岛袋淑子是幸运的14人之一。6月21日,岛袋淑子和一个同伴在逃亡过程中被炮弹击中受伤,倒在美军阵地内无法行走。
她做好了死的准备,但等待死亡的过程又变得漫长。到了第三天,她的伤口也在六月的天气中溃烂生蛆,她终于体会到伤兵们生不如死的滋味。
6月27日,她们被巡逻阵地的美军发现。她们觉得死定了。就对美军士兵喊“我们帮助过日本军队,杀了我们吧!”
“NO!NO!NO!”语言不通,岛袋淑子只记得美国大兵不断重复说“NO”。后来,一个美国士兵喊来他们的卫生兵,帮助她处理伤口。
她们得救了。
之后,她们被安置到了美军阵地,起初,俩人誓死反抗,觉得这里面肯定有敌人的阴谋。但是后来一个翻译官告诉她,冲绳岛战役结束了。
“结束了?谁赢了?美国?日本?”
“不是谁赢了,是不杀人也可以了。”
岛袋淑子起初不相信,在终于相信之后,她放声大哭。
姬百合学生护士队
“真的可以回家了”
美国陆军一等兵赫尔曼·巴夫·巴芬顿在冲绳战场上度过了自己的19岁生日。作为侦察兵,因为前边两个梯队的侦察员在前期战斗中或死或伤,他在生日这天成了“首席侦察兵”。
对于家的思念是支撑大部分士兵的动力,赫尔曼和同伴们只要在战斗间隙碰到中尉或者级别高一些的长官,就会从怀里摸出事先写好的信,“你可一定要把它寄出去啊,因为我活不过这个下午了。”
冲绳岛战役被美国军事历史学家视为太平洋战争中最艰难的一役,攻占的每一个山包,都意味着大量伤亡。

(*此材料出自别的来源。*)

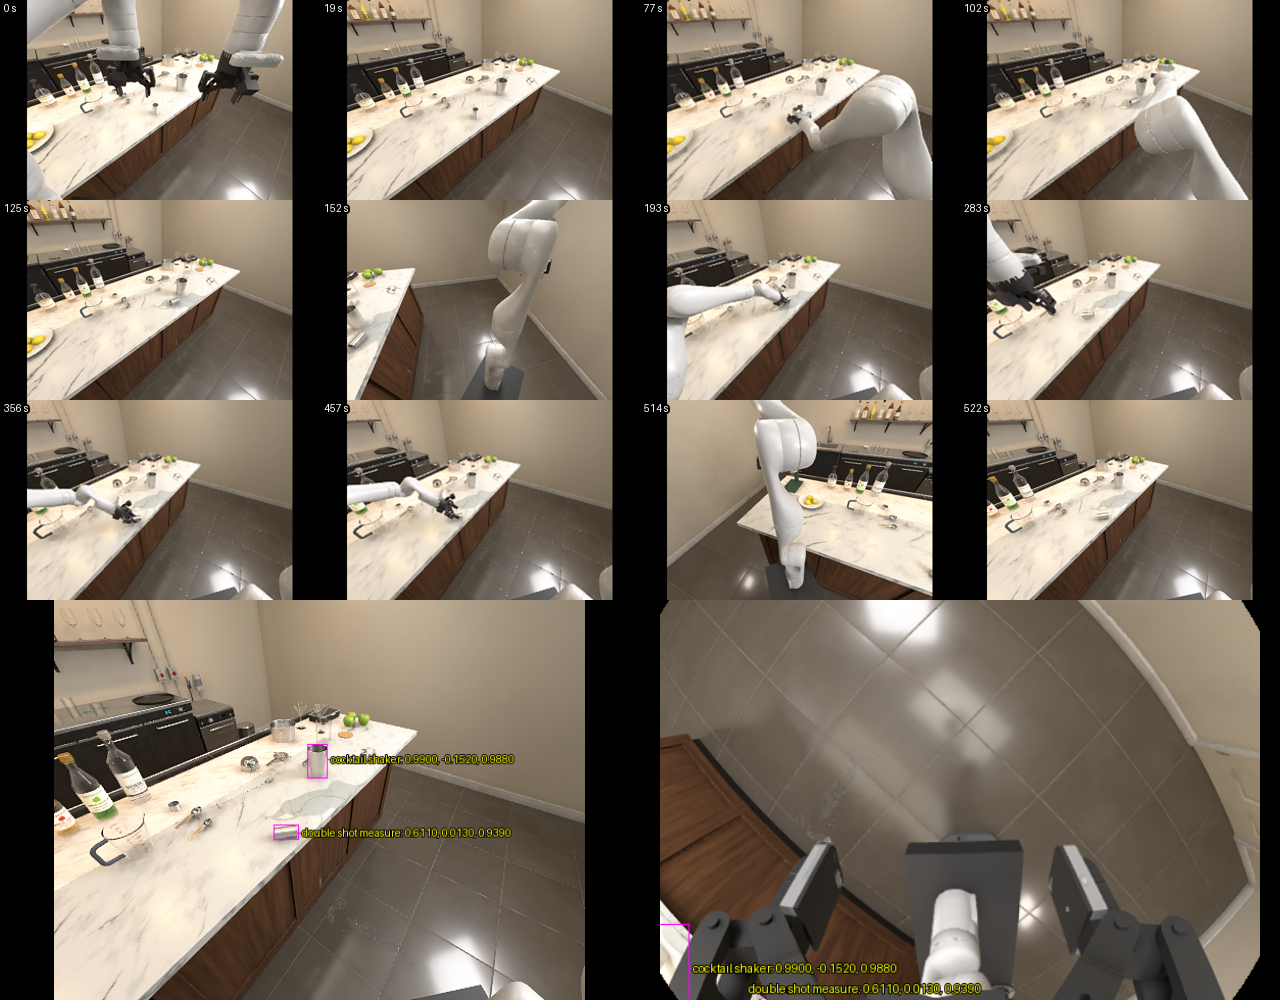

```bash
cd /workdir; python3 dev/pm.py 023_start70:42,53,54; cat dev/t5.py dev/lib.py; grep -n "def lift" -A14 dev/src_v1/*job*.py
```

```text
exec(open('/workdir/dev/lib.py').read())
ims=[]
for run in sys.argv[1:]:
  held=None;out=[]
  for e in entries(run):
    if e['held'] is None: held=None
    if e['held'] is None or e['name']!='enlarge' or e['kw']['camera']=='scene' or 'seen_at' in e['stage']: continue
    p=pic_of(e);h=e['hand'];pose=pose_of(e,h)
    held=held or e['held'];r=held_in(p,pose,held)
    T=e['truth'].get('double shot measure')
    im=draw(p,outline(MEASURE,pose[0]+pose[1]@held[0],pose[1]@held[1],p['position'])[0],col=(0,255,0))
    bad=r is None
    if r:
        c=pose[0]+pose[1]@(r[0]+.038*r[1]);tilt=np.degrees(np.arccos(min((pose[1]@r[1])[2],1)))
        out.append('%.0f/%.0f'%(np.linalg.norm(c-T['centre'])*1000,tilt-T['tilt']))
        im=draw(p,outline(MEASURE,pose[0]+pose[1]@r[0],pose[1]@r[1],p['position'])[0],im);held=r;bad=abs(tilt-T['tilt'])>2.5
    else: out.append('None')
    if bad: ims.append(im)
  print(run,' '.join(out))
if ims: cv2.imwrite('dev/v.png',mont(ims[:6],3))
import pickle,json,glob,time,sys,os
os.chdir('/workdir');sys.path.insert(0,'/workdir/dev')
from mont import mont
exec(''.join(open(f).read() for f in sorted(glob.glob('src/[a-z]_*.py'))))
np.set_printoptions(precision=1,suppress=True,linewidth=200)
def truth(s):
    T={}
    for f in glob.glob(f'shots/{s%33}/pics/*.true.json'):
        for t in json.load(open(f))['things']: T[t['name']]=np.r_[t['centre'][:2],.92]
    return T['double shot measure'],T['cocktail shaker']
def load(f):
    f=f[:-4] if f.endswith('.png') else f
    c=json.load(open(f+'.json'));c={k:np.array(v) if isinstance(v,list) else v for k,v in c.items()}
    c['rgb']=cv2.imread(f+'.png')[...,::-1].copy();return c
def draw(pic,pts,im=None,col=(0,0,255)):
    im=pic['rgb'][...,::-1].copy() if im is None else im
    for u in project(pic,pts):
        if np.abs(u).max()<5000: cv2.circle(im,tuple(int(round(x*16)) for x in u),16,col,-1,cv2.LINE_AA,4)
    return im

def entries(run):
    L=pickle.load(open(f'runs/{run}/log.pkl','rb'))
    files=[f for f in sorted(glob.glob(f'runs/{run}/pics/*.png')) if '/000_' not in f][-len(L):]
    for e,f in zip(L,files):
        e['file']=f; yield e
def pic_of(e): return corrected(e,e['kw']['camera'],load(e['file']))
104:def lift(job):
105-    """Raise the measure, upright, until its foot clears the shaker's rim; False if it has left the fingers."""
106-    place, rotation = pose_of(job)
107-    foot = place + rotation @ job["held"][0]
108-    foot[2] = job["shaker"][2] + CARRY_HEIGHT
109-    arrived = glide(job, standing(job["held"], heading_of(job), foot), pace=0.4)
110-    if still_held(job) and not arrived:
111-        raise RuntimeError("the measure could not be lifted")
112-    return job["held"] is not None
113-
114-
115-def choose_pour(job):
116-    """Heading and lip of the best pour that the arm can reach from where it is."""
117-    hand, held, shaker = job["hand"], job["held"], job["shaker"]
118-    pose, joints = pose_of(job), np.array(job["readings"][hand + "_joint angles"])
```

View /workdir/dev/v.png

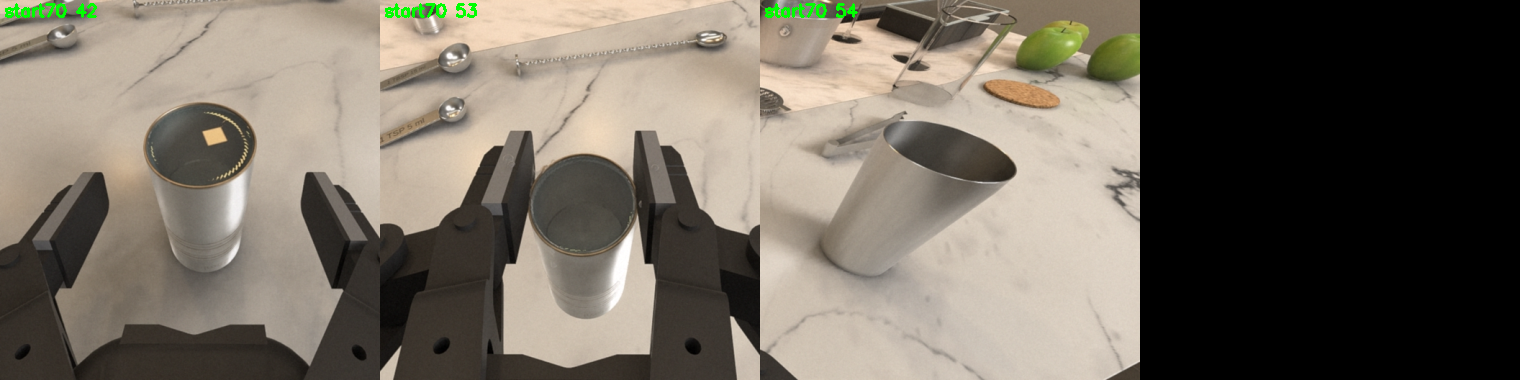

赫尔曼和同伴们总有活不到明天的预感,“下一个就是我了吧?”
在战争尾声的某天,赫尔曼的腿被弹片击中了。“感觉超爽吧,伤兵!”同伴们投来羡慕的叫喊,每个人都想要回家。
但即便强弩之末时,日军的抵抗也一直没有停止。在冲绳岛南部悬崖,赫尔曼亲眼看着日军宁可选择跳海,也不投降。
所以6月底某天上午11时左右,日军投降的消息传来时,赫尔曼甚至不敢相信自己的耳朵。
没有庆祝场面。
没有人奔跑欢呼,没有人放声喊叫,或者把帽子抛向空中。
赫尔曼和同伴们只是展开躯体,四仰八叉地躺在各自的铺位上,直到当天黄昏之前,就一直这么躺着,“真的可以回家了。”